The bank wants to prove it is possible to be innovative in a highly regulated environment.
Written by Asha Barbaschow, Contributor

HSBC is building a new digital banking platform, with the organisation looking to power the bank of the future through the use of APIs.

Turning to Salesforce-owned MuleSoft, HSBC chief architect of digital technologies Prakash Sethuraman said the bank is taking advantage of open banking to develop new, "connected" experiences for its more than 38 million customers worldwide, using this as the foundation for the bank of the future.

Speaking at Dreamforce 2019 in San Francisco last week, Sethuraman said HSBC is wanting to reach out beyond the branch, the contact centre, and other more traditional channels to create those connected experiences.

"When we work with our partners and they access to our APIs, they get access to our global banking capabilities … and our customers get more choice and they get more convenience," he said.

See also: Dreamforce 2019: Salesforce's Customer 360 Truth aims to consolidate customer data (TechRepublic)

HSBC is using MuleSoft's Anypoint API Community Manager to build APIs to "unlock access" to core banking products that in turn invite partner "collaboration" and accelerate innovation.

"API Community Manager is a critical part of the HSBC of the future, it allows us to engage with the newest type of customer we have -- developers," Sethuraman said. "We've worked with Mulesoft for quite a while now … what Community Manager allows us to do is take the next big step."

According to Sethuraman, Community Manager will be rolled out across 30 countries, giving 30,000-odd developers inside HSBC access to the platform.

"It is possible to be innovative -- and very innovative -- in a highly regulated environment," he said.

With the open banking regulation that's coming across multiple countries, Sethuraman said the main aim is to promote innovation.

"What APIs allow us to do ... is two things: One, we can evidence to the regulators that the APIs we are mandated to publish, we have done so, and they're accessible," he explained. "The more important thing that it does is, it allows developers -- internal and external -- to find our APIs, to learn about them, to try them out before they use them in production applications, so when adoption of our APIs goes up, everybody wins," he said.

"Our partners get access to capabilities and new revenue streams, we get happier customers, but most importantly, our customers can use our partners and be completely confident they will be safe because our APIs implement the regulations that keep them safe."

HSBC believes the bank of the future will be a digital platform, powered by a collection of APIs that enable "truly-connected, multi-channel experiences". Through APIs, the bank has touted the ability to turn its core banking products, including credit cards, mortgages, and payments, into APIs to develop new offerings.

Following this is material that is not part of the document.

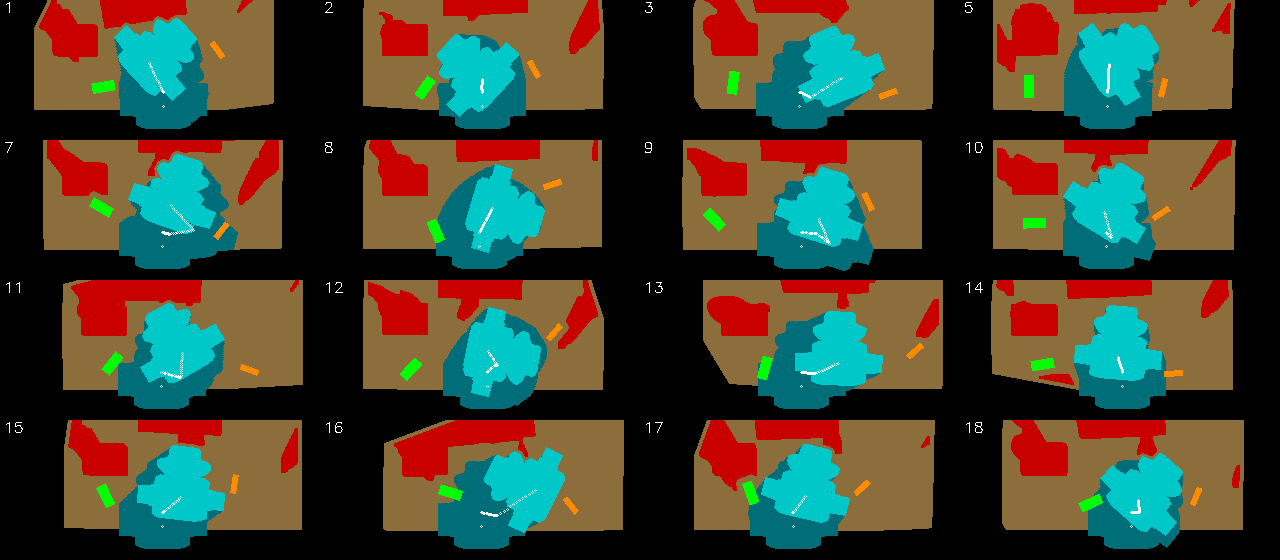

HSBC group CTO and CIO of retail digital banking Dinesh Keswani said connected customer experiences have become the new battleground.

"HSBC is driving incredible innovation in the era of open banking through API-led connectivity," Keswani added. "We are moving to serving customers across multiple online and offline channels ... HSBC has built thousands of APIs in an application network and deployed them across multiple environments to deliver new and consistent experiences."

According to Keswani, HSBC has been able to reduce its app development time by 75% and release new functionality to consumers every two weeks, versus once a quarter.